Confirmation of my Bipolar 1 diagnosis was one of those truths for me. For several years after my first episodes of illness, we didn’t know whether we were dealing with Postnatal Psychosis or Bipolar Disorder. In my mind one was transient, the other a life sentence. Each time I’d press my psychiatrist for a definitive diagnosis he’d say:

‘We’ll have to wait three to five years to see if you have another episode.’

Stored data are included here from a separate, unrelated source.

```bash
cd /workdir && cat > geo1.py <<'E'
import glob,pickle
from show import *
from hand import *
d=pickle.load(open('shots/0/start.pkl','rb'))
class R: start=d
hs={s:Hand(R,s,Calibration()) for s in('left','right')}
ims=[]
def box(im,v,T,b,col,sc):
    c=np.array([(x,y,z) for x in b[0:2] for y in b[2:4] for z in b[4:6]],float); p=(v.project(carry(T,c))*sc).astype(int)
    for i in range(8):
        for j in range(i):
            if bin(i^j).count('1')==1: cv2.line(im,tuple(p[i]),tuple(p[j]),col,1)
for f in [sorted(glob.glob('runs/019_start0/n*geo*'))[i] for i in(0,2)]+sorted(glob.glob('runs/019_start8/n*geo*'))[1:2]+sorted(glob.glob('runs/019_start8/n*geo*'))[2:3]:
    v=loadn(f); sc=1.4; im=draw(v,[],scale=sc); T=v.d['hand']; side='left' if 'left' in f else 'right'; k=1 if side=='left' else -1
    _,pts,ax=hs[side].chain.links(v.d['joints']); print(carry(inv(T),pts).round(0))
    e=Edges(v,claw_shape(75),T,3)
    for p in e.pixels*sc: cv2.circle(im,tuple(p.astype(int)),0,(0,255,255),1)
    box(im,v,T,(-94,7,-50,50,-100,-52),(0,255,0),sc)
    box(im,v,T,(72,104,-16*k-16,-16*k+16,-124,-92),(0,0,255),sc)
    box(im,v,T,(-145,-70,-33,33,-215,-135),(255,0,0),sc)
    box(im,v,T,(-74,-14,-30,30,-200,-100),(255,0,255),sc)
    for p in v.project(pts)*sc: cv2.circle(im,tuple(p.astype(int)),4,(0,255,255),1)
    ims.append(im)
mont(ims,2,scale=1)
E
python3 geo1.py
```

This answer frustrated me immensely. I wanted to put the whole experience of being mentally ill behind me.

When my second baby was six weeks old I got my answer. My sanity drowned in psychosis and mania again. With my memory and concentration in shreds, I used brightly coloured post it notes stuck all over my hospital room to remind me of random things.

The state of my room mirrored the inside of my head. A chaotic, technicolour blur. Each day my psychiatrist stood in the doorway to my room surveying the mess as he assessed me. One morning I looked up at him and asked:

‘Postnatal Psychosis or Bipolar?’

He didn’t hesitate:

‘Bipolar. Definitely Bipolar.’

The room spun. The words ‘I will never get better.’ flashed in front of me.

I did get better eventually. And with the bettering came the bargaining:

‘If I don’t have any more babies, I won’t get sick again.’

And then I got sick again, without a baby. I felt as though the universe had reneged on our bargain. Of course, there was no bargain. I got sick again and again, and I had a choice to make: Find a degree of acceptance or let my anger and resentment at being landed with this illness poison even the times when the illness wasn’t symptomatic.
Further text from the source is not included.